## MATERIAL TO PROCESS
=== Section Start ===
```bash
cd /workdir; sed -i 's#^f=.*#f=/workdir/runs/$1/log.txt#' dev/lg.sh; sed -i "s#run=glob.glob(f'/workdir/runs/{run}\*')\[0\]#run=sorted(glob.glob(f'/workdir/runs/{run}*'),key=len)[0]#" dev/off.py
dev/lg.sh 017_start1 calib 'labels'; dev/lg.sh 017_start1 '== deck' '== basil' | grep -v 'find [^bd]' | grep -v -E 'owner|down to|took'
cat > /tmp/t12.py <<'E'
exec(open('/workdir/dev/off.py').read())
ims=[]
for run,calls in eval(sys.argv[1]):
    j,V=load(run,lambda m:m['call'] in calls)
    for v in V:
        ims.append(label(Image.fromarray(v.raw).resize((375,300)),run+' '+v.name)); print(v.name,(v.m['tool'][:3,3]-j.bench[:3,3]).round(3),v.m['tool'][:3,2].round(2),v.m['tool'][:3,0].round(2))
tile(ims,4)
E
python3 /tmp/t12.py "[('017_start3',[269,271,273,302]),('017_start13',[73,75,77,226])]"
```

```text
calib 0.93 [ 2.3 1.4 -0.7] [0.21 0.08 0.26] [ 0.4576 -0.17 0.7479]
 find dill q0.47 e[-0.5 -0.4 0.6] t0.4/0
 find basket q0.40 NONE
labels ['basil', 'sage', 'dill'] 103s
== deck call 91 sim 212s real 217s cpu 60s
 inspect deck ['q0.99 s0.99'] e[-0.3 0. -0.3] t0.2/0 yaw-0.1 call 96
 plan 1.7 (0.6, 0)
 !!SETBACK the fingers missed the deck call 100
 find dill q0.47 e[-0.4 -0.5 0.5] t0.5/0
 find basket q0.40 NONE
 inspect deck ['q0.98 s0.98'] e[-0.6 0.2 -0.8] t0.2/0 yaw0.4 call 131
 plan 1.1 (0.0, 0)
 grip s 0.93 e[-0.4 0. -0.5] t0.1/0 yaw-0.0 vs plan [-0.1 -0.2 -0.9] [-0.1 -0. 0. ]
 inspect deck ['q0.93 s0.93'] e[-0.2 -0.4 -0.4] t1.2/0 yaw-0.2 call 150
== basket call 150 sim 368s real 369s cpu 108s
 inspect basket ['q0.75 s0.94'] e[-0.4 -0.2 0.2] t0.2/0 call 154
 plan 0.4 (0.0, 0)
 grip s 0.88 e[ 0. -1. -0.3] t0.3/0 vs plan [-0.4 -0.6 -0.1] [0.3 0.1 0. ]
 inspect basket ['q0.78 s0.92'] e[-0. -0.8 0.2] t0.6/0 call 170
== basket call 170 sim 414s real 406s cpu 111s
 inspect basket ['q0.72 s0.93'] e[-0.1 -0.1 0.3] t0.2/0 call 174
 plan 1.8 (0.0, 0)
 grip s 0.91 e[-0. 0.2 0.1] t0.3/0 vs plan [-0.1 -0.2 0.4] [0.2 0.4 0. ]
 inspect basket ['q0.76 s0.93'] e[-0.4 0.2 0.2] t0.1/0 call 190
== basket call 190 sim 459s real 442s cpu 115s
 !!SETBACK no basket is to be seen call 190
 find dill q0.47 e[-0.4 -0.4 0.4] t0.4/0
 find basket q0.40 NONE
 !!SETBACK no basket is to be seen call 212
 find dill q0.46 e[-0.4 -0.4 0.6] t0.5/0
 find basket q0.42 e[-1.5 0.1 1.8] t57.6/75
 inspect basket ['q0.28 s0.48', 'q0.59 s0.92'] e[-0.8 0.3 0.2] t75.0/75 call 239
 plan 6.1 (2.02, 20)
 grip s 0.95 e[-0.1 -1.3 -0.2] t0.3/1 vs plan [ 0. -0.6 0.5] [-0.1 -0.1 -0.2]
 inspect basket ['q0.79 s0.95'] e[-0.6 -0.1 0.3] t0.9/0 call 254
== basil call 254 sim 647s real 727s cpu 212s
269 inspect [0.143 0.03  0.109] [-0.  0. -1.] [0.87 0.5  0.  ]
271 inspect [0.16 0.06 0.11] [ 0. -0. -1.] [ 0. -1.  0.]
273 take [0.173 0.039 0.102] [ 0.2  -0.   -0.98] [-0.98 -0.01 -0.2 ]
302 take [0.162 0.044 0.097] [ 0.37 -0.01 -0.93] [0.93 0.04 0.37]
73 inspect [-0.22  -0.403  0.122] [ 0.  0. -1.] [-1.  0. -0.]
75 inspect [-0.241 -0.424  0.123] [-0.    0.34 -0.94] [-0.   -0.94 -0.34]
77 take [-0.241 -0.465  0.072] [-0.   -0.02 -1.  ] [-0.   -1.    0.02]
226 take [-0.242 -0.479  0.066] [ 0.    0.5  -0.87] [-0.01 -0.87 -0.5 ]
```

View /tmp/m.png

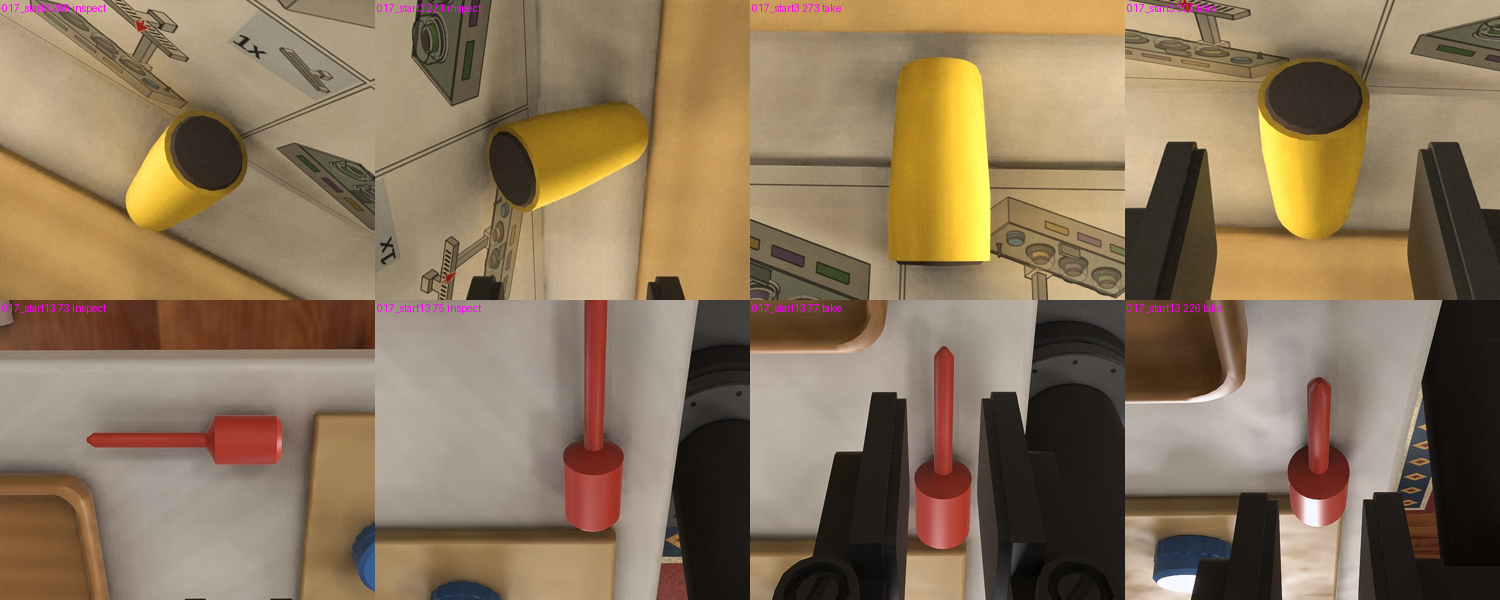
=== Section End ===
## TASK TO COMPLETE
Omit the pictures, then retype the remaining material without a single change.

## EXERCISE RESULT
```bash
cd /workdir; sed -i 's#^f=.*#f=/workdir/runs/$1/log.txt#' dev/lg.sh; sed -i "s#run=glob.glob(f'/workdir/runs/{run}\*')\[0\]#run=sorted(glob.glob(f'/workdir/runs/{run}*'),key=len)[0]#" dev/off.py
dev/lg.sh 017_start1 calib 'labels'; dev/lg.sh 017_start1 '== deck' '== basil' | grep -v 'find [^bd]' | grep -v -E 'owner|down to|took'
cat > /tmp/t12.py <<'E'
exec(open('/workdir/dev/off.py').read())
ims=[]
for run,calls in eval(sys.argv[1]):
    j,V=load(run,lambda m:m['call'] in calls)
    for v in V:
        ims.append(label(Image.fromarray(v.raw).resize((375,300)),run+' '+v.name)); print(v.name,(v.m['tool'][:3,3]-j.bench[:3,3]).round(3),v.m['tool'][:3,2].round(2),v.m['tool'][:3,0].round(2))
tile(ims,4)
E
python3 /tmp/t12.py "[('017_start3',[269,271,273,302]),('017_start13',[73,75,77,226])]"
```

```text
calib 0.93 [ 2.3 1.4 -0.7] [0.21 0.08 0.26] [ 0.4576 -0.17 0.7479]
 find dill q0.47 e[-0.5 -0.4 0.6] t0.4/0
 find basket q0.40 NONE
labels ['basil', 'sage', 'dill'] 103s
== deck call 91 sim 212s real 217s cpu 60s
 inspect deck ['q0.99 s0.99'] e[-0.3 0. -0.3] t0.2/0 yaw-0.1 call 96
 plan 1.7 (0.6, 0)
 !!SETBACK the fingers missed the deck call 100
 find dill q0.47 e[-0.4 -0.5 0.5] t0.5/0
 find basket q0.40 NONE
 inspect deck ['q0.98 s0.98'] e[-0.6 0.2 -0.8] t0.2/0 yaw0.4 call 131
 plan 1.1 (0.0, 0)
 grip s 0.93 e[-0.4 0. -0.5] t0.1/0 yaw-0.0 vs plan [-0.1 -0.2 -0.9] [-0.1 -0. 0. ]
 inspect deck ['q0.93 s0.93'] e[-0.2 -0.4 -0.4] t1.2/0 yaw-0.2 call 150
== basket call 150 sim 368s real 369s cpu 108s
 inspect basket ['q0.75 s0.94'] e[-0.4 -0.2 0.2] t0.2/0 call 154
 plan 0.4 (0.0, 0)
 grip s 0.88 e[ 0. -1. -0.3] t0.3/0 vs plan [-0.4 -0.6 -0.1] [0.3 0.1 0. ]
 inspect basket ['q0.78 s0.92'] e[-0. -0.8 0.2] t0.6/0 call 170
== basket call 170 sim 414s real 406s cpu 111s
 inspect basket ['q0.72 s0.93'] e[-0.1 -0.1 0.3] t0.2/0 call 174
 plan 1.8 (0.0, 0)
 grip s 0.91 e[-0. 0.2 0.1] t0.3/0 vs plan [-0.1 -0.2 0.4] [0.2 0.4 0. ]
 inspect basket ['q0.76 s0.93'] e[-0.4 0.2 0.2] t0.1/0 call 190
== basket call 190 sim 459s real 442s cpu 115s
 !!SETBACK no basket is to be seen call 190
 find dill q0.47 e[-0.4 -0.4 0.4] t0.4/0
 find basket q0.40 NONE
 !!SETBACK no basket is to be seen call 212
 find dill q0.46 e[-0.4 -0.4 0.6] t0.5/0
 find basket q0.42 e[-1.5 0.1 1.8] t57.6/75
 inspect basket ['q0.28 s0.48', 'q0.59 s0.92'] e[-0.8 0.3 0.2] t75.0/75 call 239
 plan 6.1 (2.02, 20)
 grip s 0.95 e[-0.1 -1.3 -0.2] t0.3/1 vs plan [ 0. -0.6 0.5] [-0.1 -0.1 -0.2]
 inspect basket ['q0.79 s0.95'] e[-0.6 -0.1 0.3] t0.9/0 call 254
== basil call 254 sim 647s real 727s cpu 212s
269 inspect [0.143 0.03  0.109] [-0.  0. -1.] [0.87 0.5  0.  ]
271 inspect [0.16 0.06 0.11] [ 0. -0. -1.] [ 0. -1.  0.]
273 take [0.173 0.039 0.102] [ 0.2  -0.   -0.98] [-0.98 -0.01 -0.2 ]
302 take [0.162 0.044 0.097] [ 0.37 -0.01 -0.93] [0.93 0.04 0.37]
73 inspect [-0.22  -0.403  0.122] [ 0.  0. -1.] [-1.  0. -0.]
75 inspect [-0.241 -0.424  0.123] [-0.    0.34 -0.94] [-0.   -0.94 -0.34]
77 take [-0.241 -0.465  0.072] [-0.   -0.02 -1.  ] [-0.   -1.    0.02]
226 take [-0.242 -0.479  0.066] [ 0.    0.5  -0.87] [-0.01 -0.87 -0.5 ]
```

View /tmp/m.png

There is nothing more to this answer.